Part II: OS/2 "Warp"

At a particular IBM meeting in the Fall of 1995, one of the executives at O&M (IBM’s advertising agency) presented IBM’s next stage marketing campaign (The infamous Nuns ads and other solutions for a small planet ads).  Once he asked if there were any questions I quickly raised my hand…

Now before I tell you what my question was, I want to make clear that up to this point I had never “burned” any bridges with anyone at IBM.  My question though quickly set flame to one of my bridges with PSP…

In front of some of IBM’s top customers, I asked “Those Warp 3 ads with the surfer people…what exactly were you thinking?”  The O&M guy responded “We wanted to show that OS/2 was hip and cool to use.” I said, “Well, who exactly are you targeting? Are you trying to imply to the 15 year old market segment that if they use ‘Warp’ that they’ll get beat up less at school?  You could have shown how OS/2 was a good and beautiful OS that increases productivity but instead wasted the advertising campaign promoting OS/2 as something you use after surfing!”  At that point, the IBM customers laughed and then applauded for they felt the same way.   I knew my question would stir trouble but after seeing all the posts and meeting all the OS/2 users who were frustrated at how poorly the USA Warp 3 marketing campaign was launched, how could I not seize the opportunity to bring this up to the specific people responsible for those horrible ads?  It turned out that the presenter was one of the actual people who came up with them.  Ironically, my question helped cement the Stardock/Vobis pre-load agreement since they felt the way I did.  It should be noted that we are talking about the USA OS/2 ads.  The European ads were quite good.

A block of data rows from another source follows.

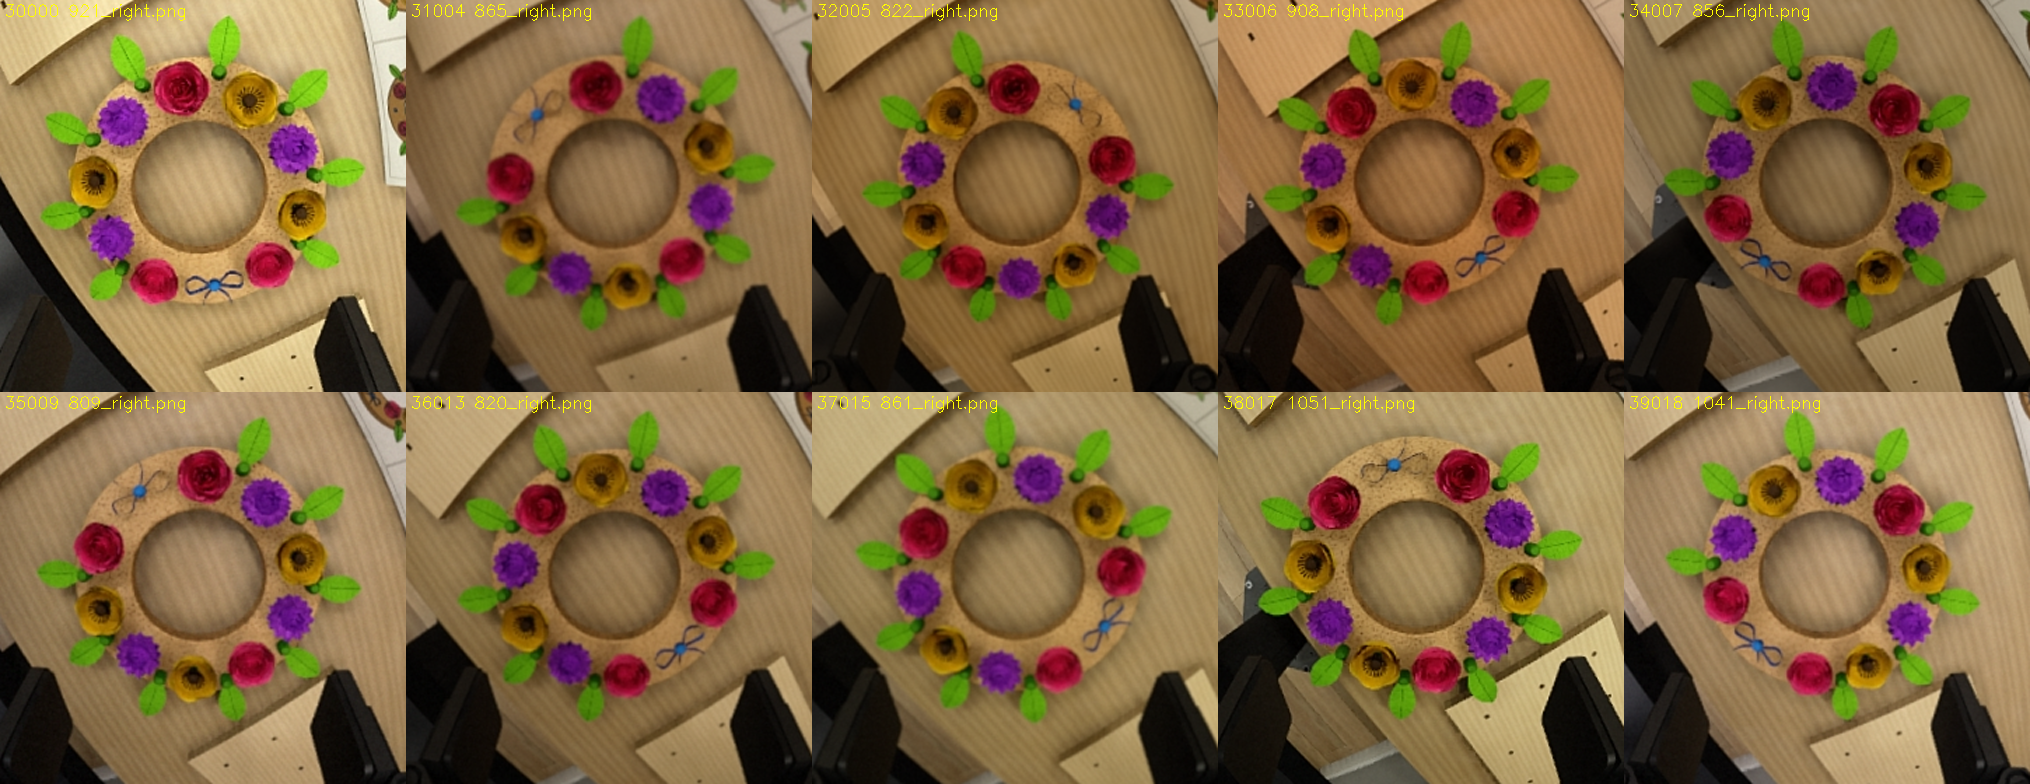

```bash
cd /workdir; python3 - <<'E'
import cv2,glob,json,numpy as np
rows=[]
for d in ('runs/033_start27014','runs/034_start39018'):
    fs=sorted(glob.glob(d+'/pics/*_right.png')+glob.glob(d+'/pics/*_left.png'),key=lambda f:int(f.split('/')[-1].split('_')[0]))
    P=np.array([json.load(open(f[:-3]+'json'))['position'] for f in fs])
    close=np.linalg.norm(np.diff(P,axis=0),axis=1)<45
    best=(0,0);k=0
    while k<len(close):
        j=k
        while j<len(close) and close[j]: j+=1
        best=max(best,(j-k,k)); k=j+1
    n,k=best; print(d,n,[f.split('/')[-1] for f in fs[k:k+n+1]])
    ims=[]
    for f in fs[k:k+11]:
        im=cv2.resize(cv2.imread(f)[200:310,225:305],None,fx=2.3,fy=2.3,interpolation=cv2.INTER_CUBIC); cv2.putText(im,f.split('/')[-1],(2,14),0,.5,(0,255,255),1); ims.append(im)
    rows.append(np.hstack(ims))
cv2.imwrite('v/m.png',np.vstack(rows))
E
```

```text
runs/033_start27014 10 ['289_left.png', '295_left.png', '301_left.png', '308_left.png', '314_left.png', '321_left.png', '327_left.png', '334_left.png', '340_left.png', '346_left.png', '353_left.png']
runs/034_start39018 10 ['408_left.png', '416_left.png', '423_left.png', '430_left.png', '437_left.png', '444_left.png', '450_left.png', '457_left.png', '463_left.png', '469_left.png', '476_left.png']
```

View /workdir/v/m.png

Comdex 95, the end of the world.
It was by Comdex 95 that Lou Gerstner had told PSP that OS/2 Warp for the PowerPC had to be done.  IBM PSP failed.  IBM had invited Stardock to demonstrate in the PowerPC tent that year but we declined since we knew of this rumor and knew that Power OS/2 (as I liked to call it) would no way be done by then.

One of the things that made OS/2 relatively successful was that within IBM there were contingents of OS/2 advocates.  People who lived, breathed, and slept OS/2.  I won’t name names here but in Austin, in the United Kingdom, in Germany, in Denmark, and speckled elsewhere were people who made things happen for OS/2 even though they didn’t have executive level positions.  Because of them, they were able to get things to happen that would otherwise not have.  It was, for example, an IBM contractor in Boca Raton who “discovered” Stardock, got IBM to port DOOM (well before Microsoft had thought of it), got video tools put into OS/2, etc.  Most of IBM is pretty indifferent to the world.  Many IBMers think of their jobs as the thing they do between weekends.  So when you get the IBMer that is an advocate of something (like OS/2) he or she can have great impact.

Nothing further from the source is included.